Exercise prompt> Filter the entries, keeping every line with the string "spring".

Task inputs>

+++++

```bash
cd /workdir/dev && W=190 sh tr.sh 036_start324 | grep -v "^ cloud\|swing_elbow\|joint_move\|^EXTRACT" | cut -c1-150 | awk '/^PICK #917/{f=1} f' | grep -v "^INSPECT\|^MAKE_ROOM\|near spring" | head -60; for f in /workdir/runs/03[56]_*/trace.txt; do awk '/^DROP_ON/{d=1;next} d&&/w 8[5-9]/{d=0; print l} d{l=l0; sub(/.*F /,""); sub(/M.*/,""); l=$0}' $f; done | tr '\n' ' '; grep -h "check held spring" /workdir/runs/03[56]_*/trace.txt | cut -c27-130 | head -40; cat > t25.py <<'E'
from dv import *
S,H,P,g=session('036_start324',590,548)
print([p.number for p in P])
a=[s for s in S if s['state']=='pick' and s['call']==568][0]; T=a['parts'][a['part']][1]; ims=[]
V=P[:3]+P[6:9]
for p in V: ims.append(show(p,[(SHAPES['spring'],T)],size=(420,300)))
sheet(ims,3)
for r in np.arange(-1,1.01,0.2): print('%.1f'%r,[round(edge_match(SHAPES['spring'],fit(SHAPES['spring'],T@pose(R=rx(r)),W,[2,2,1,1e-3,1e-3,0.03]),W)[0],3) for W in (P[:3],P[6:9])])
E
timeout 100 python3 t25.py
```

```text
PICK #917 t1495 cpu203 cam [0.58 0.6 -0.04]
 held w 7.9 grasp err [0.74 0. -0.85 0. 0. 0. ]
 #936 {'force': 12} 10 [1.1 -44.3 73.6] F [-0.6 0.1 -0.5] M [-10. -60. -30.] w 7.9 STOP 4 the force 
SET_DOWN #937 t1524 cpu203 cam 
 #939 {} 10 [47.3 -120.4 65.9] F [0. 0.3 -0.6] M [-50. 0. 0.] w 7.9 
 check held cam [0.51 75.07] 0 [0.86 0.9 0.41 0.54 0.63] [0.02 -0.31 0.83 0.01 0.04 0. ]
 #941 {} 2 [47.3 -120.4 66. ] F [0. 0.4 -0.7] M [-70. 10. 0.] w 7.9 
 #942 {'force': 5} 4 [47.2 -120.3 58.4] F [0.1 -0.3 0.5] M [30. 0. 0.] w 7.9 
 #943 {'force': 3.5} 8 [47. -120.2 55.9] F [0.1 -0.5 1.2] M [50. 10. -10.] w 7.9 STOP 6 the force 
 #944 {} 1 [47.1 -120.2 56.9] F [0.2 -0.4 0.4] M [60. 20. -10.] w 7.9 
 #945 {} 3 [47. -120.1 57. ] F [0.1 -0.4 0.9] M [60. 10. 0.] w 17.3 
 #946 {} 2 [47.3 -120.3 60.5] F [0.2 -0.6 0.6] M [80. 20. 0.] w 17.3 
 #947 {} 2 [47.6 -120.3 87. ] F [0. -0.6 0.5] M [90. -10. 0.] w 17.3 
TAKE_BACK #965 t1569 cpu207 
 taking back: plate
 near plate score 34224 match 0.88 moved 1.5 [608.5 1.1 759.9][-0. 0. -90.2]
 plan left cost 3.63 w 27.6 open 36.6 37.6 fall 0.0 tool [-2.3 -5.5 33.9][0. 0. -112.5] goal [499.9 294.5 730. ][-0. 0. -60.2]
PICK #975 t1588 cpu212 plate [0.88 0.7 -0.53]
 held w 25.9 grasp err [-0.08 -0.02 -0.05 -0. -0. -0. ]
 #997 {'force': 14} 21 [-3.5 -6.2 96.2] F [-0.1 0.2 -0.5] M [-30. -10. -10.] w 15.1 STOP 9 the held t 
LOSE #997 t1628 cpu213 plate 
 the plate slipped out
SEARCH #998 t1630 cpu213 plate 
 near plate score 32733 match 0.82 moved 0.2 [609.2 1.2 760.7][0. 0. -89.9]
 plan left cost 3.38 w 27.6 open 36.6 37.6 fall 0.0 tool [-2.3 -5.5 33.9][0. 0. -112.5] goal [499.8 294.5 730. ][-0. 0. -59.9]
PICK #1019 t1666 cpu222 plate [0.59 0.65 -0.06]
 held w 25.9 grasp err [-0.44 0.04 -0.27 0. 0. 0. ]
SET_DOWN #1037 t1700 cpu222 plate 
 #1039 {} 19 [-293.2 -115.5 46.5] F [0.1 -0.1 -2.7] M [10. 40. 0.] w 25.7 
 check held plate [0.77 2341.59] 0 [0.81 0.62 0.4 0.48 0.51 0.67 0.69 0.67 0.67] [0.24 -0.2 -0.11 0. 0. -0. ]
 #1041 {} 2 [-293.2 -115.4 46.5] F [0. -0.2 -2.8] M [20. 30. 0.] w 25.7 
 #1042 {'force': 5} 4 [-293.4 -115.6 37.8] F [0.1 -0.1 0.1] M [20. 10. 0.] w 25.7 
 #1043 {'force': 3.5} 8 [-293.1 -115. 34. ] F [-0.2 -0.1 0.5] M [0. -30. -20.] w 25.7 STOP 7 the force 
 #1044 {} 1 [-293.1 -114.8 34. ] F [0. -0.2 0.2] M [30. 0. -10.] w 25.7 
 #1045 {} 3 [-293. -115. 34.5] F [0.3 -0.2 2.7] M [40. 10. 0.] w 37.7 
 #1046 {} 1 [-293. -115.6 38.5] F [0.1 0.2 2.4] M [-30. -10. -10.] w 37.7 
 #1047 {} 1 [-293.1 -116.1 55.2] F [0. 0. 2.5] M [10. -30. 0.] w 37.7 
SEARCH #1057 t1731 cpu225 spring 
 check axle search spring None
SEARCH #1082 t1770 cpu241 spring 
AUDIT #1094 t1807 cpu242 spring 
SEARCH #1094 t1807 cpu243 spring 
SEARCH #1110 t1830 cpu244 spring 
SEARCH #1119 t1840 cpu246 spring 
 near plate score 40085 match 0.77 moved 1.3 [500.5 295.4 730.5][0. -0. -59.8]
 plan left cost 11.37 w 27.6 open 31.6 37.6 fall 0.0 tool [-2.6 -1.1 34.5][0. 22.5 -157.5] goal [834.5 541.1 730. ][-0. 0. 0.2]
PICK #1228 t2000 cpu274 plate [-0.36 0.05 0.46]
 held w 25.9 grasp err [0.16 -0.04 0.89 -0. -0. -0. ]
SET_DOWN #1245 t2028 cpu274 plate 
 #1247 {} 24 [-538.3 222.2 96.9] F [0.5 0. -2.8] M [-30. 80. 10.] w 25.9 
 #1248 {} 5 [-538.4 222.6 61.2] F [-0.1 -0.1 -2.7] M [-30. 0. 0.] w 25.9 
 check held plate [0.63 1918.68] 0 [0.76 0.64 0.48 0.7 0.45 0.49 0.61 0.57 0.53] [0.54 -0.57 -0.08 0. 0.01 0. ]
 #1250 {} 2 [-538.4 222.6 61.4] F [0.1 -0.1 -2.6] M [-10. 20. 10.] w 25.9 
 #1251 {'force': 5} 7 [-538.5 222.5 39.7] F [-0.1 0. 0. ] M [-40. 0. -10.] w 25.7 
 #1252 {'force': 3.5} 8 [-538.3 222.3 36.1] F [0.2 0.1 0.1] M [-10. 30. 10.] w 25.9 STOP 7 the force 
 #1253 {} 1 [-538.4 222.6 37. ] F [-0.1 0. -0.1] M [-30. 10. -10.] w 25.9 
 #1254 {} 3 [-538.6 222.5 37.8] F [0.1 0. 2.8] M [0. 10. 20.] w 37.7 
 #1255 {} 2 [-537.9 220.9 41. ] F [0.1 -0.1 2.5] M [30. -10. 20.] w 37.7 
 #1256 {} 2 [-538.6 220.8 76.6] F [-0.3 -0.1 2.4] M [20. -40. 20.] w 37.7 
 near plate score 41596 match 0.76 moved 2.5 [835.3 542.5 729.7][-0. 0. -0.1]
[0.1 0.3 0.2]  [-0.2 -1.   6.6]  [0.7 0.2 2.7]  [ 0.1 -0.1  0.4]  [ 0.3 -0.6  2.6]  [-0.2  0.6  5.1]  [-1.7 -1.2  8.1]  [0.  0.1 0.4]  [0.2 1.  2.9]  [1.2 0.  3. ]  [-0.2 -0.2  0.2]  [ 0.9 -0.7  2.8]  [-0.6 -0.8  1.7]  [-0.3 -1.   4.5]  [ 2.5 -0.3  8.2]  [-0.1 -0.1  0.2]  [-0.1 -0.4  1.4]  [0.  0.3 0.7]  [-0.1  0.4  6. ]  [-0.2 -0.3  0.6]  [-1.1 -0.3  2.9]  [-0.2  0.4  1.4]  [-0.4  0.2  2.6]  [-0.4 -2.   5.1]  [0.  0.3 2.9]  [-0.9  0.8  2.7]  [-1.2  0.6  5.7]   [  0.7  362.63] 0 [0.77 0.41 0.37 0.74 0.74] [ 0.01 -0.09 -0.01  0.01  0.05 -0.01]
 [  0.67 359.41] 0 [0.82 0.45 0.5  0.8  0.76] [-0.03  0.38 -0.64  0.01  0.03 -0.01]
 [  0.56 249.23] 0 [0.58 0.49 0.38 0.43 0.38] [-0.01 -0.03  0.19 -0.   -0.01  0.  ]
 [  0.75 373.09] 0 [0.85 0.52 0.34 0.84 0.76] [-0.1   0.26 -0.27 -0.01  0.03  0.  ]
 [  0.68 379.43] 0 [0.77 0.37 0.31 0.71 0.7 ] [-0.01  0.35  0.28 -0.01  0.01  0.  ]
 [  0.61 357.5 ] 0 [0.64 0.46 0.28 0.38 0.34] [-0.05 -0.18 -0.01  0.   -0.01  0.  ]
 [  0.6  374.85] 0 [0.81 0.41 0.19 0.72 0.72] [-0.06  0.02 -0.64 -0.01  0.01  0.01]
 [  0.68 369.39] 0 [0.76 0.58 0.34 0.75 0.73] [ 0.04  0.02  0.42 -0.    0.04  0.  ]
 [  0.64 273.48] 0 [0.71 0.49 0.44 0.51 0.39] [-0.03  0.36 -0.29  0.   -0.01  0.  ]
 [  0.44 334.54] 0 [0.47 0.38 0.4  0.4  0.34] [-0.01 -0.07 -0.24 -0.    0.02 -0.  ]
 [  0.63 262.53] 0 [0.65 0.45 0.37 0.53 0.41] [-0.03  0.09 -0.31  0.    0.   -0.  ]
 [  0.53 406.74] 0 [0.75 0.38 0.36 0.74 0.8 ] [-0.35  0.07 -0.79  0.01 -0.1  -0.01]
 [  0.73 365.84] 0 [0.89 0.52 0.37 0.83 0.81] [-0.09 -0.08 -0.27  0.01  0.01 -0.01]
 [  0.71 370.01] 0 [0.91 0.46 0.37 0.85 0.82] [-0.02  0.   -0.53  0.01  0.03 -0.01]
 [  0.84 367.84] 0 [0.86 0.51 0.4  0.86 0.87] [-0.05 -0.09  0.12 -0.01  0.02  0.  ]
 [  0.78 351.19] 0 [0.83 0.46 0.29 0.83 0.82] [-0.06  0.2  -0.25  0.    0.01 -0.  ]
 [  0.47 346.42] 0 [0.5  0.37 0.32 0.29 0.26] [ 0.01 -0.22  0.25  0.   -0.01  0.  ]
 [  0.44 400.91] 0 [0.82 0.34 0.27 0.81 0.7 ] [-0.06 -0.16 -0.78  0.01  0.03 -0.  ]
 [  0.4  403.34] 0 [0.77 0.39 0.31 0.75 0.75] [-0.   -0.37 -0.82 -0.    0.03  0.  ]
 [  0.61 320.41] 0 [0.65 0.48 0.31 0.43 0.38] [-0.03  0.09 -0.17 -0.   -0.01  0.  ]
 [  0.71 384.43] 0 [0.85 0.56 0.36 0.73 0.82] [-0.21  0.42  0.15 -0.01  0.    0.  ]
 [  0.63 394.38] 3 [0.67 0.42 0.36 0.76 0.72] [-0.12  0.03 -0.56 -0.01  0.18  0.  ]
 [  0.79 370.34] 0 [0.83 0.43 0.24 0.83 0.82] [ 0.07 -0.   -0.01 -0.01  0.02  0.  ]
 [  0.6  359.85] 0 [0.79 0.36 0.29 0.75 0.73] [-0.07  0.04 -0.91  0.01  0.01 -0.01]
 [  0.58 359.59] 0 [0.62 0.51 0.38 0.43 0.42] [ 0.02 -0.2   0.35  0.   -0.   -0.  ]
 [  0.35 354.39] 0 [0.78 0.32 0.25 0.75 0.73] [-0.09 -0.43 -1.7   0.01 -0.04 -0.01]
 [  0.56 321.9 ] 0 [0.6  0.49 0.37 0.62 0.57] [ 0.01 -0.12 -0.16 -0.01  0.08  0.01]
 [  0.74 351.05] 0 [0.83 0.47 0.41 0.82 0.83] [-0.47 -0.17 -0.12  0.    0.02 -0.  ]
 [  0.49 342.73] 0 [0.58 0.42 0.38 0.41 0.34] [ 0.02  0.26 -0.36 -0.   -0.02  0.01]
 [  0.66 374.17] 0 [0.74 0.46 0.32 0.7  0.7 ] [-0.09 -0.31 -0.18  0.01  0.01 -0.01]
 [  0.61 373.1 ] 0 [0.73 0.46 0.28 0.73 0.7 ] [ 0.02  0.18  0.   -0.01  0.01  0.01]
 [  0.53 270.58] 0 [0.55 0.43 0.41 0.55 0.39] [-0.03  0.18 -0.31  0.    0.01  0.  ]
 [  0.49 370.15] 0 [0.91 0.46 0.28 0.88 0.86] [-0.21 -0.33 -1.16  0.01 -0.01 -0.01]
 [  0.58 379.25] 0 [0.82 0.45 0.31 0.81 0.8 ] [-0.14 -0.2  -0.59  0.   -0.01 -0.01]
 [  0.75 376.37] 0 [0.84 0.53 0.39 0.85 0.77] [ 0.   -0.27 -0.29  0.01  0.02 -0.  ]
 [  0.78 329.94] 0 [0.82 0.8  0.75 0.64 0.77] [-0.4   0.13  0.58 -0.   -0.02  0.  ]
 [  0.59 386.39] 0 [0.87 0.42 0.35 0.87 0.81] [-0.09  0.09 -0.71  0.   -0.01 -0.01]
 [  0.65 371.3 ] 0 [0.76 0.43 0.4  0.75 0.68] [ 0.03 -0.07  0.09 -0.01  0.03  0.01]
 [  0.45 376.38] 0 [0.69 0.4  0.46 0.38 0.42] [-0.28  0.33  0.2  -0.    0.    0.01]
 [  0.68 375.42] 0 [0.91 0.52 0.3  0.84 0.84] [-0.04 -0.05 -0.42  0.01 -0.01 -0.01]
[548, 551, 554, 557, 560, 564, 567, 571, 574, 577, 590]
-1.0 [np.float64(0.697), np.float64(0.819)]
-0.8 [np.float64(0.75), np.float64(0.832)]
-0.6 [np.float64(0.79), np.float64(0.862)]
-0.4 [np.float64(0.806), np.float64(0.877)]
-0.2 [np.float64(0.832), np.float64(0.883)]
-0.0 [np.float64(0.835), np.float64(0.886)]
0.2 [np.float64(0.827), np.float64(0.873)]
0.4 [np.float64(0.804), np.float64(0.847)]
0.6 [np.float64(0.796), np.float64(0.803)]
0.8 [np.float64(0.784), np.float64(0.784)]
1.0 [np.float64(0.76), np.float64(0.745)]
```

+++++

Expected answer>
cd /workdir/dev && W=190 sh tr.sh 036_start324 | grep -v "^ cloud\|swing_elbow\|joint_move\|^EXTRACT" | cut -c1-150 | awk '/^PICK #917/{f=1} f' | grep -v "^INSPECT\|^MAKE_ROOM\|near spring" | head -60; for f in /workdir/runs/03[56]_*/trace.txt; do awk '/^DROP_ON/{d=1;next} d&&/w 8[5-9]/{d=0; print l} d{l=l0; sub(/.*F /,""); sub(/M.*/,""); l=$0}' $f; done | tr '\n' ' '; grep -h "check held spring" /workdir/runs/03[56]_*/trace.txt | cut -c27-130 | head -40; cat > t25.py <<'E'
for p in V: ims.append(show(p,[(SHAPES['spring'],T)],size=(420,300)))
for r in np.arange(-1,1.01,0.2): print('%.1f'%r,[round(edge_match(SHAPES['spring'],fit(SHAPES['spring'],T@pose(R=rx(r)),W,[2,2,1,1e-3,1e-3,0.03]),W)[0],3) for W in (P[:3],P[6:9])])
SEARCH #1057 t1731 cpu225 spring 
 check axle search spring None
SEARCH #1082 t1770 cpu241 spring 
AUDIT #1094 t1807 cpu242 spring 
SEARCH #1094 t1807 cpu243 spring 
SEARCH #1110 t1830 cpu244 spring 
SEARCH #1119 t1840 cpu246 spring 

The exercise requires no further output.